UVM scientist Drew Christ was stunned to find not just rocks—but ancient plants—under his microscope when he was looking at a long-lost sample from the bottom of the Greenland ice sheet.

This surprise discovery started when a Cold-War-era ice core was rediscovered—after decades of being lost in a Danish freezer. This Hollywood-worthy story led Christ, and UVM professor Paul Bierman, to research showing that Greenland is much more sensitive to natural climate warming than previously understood. “And we already know that humanity’s out-of-control warming of the planet hugely exceeds the natural rate,” says Christ, who co-led the study published on March 15 in the Proceedings of the National Academy of Sciences.

And the stunning discovery has led to a stunning array of U.S. and international news reporting—including a story that was highlighted on the front page of the Washington Post and filled page A3 on the print edition.

CNN science reporter Katie Hunt dug into the new findings as well, developing a piece that was on the top of CNN’s U.S. news feed and widely syndicated by many broadcast affiliates.
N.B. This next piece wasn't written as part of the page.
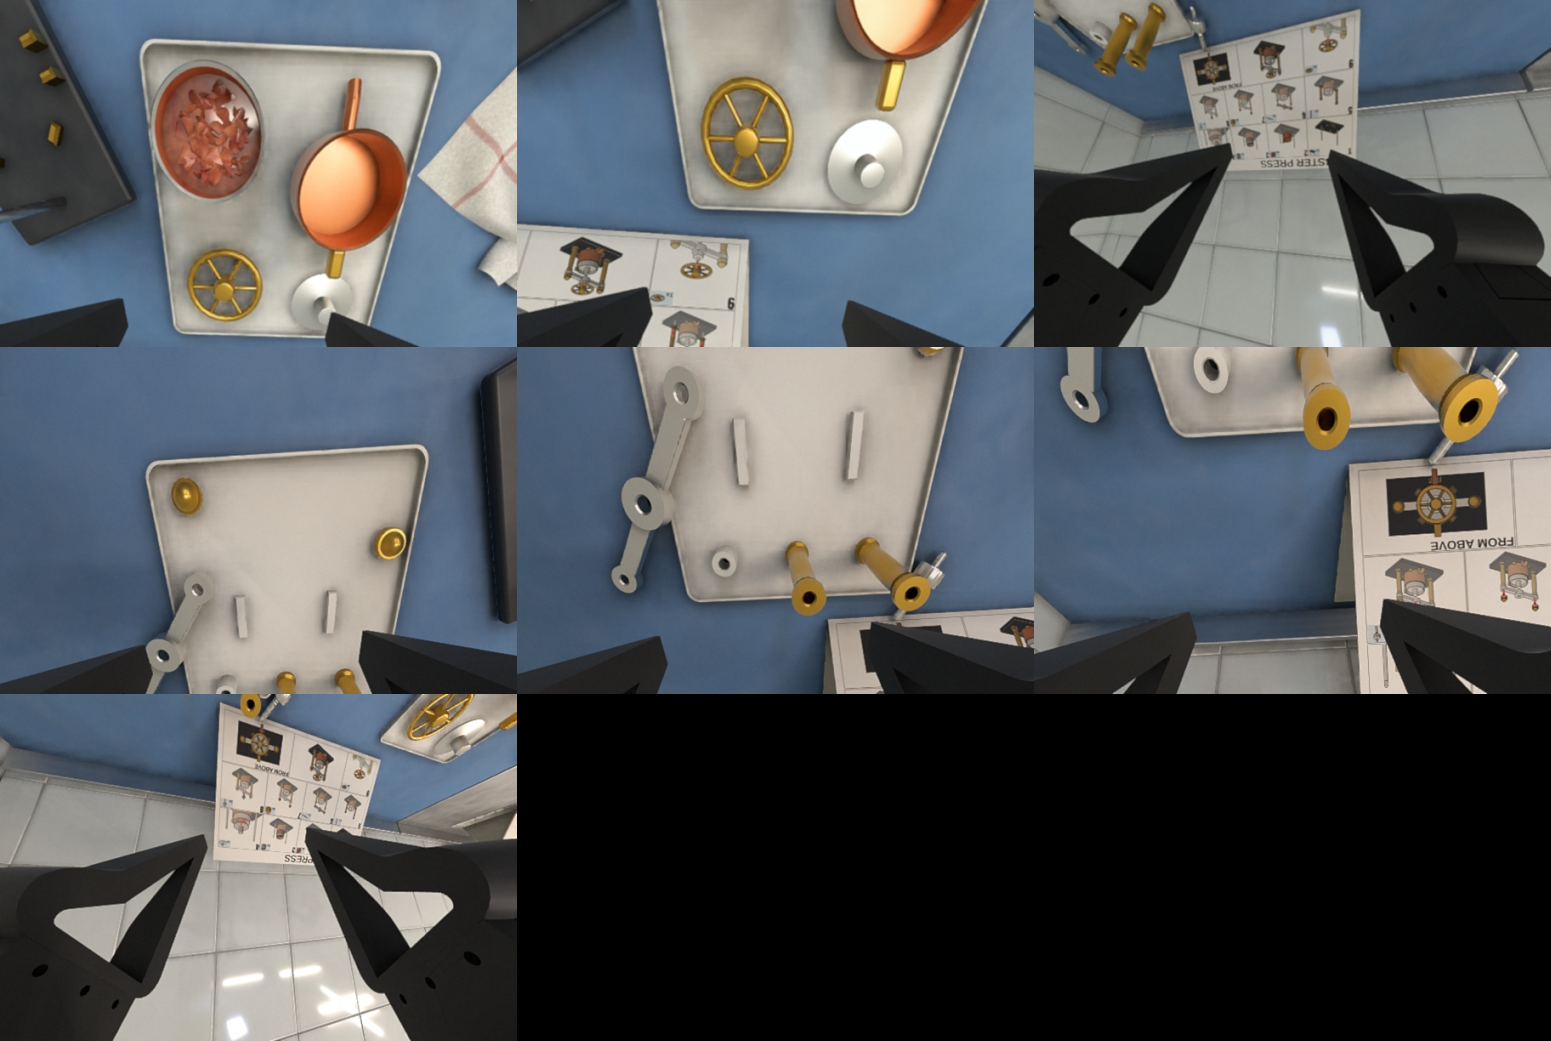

Wired Magazine’s story, “Fossils in a Forgotten Ice Core Rewrite Greenland’s Icy Past,” followed a news brief in Nature, a story in The Times of London (UK) and Le Monde’s piece (France) “La calotte glaciaire du Groenland a déjà fondu au moins une fois au cours du dernier million d’années.”

The New York Daily News’ story was syndicated by several outlets including MSN News. The Weather Channel also covered the findings.

Science Friday, the widely syndicated program aired by radio stations across the country, invited Drew Christ to be their guest in conversation with host Ira Flatow. The Canadian Broadcasting Corporation produced a probing twelve-minute-long radio conversation with Christ for their flagship science program, Quirks & Quarks.

A host of magazines and science websites covered the study including Popular Science with their story: “How a top-secret nuclear project became a gold mine for data on Greenland’s ice.” Forbes, Atlas Obscura, Cosmos and Inside Climate News developed stories. As did BBC Science Focus, Esquire, with “We've Got New Bad Climate News Courtesy of Cold War Insanity,” and the iconoclast’s favorite: IFL Science.

A story by AFP, Agence France Press, the international news wire, was part of a wave of international coverage. Others included Le Parisien, The Daily Mail, MSN (India), Damals (Germany), The Independent and Nico Nico News in Japan.

An essay on the new climate science was written by Drew Christ and Paul Bierman and published on The Conversation, an international syndication service. It was picked up by hundreds of outlets, including this sampling: Associated Press, Public Radio International, Agenda (World Economic Forum), Houston Chronicle, Yahoo! News, Arctic Today, and the Albany Times Union.

Vermont media also covered the work, including interviews with WCAX-3 television and Vermont Public Radio.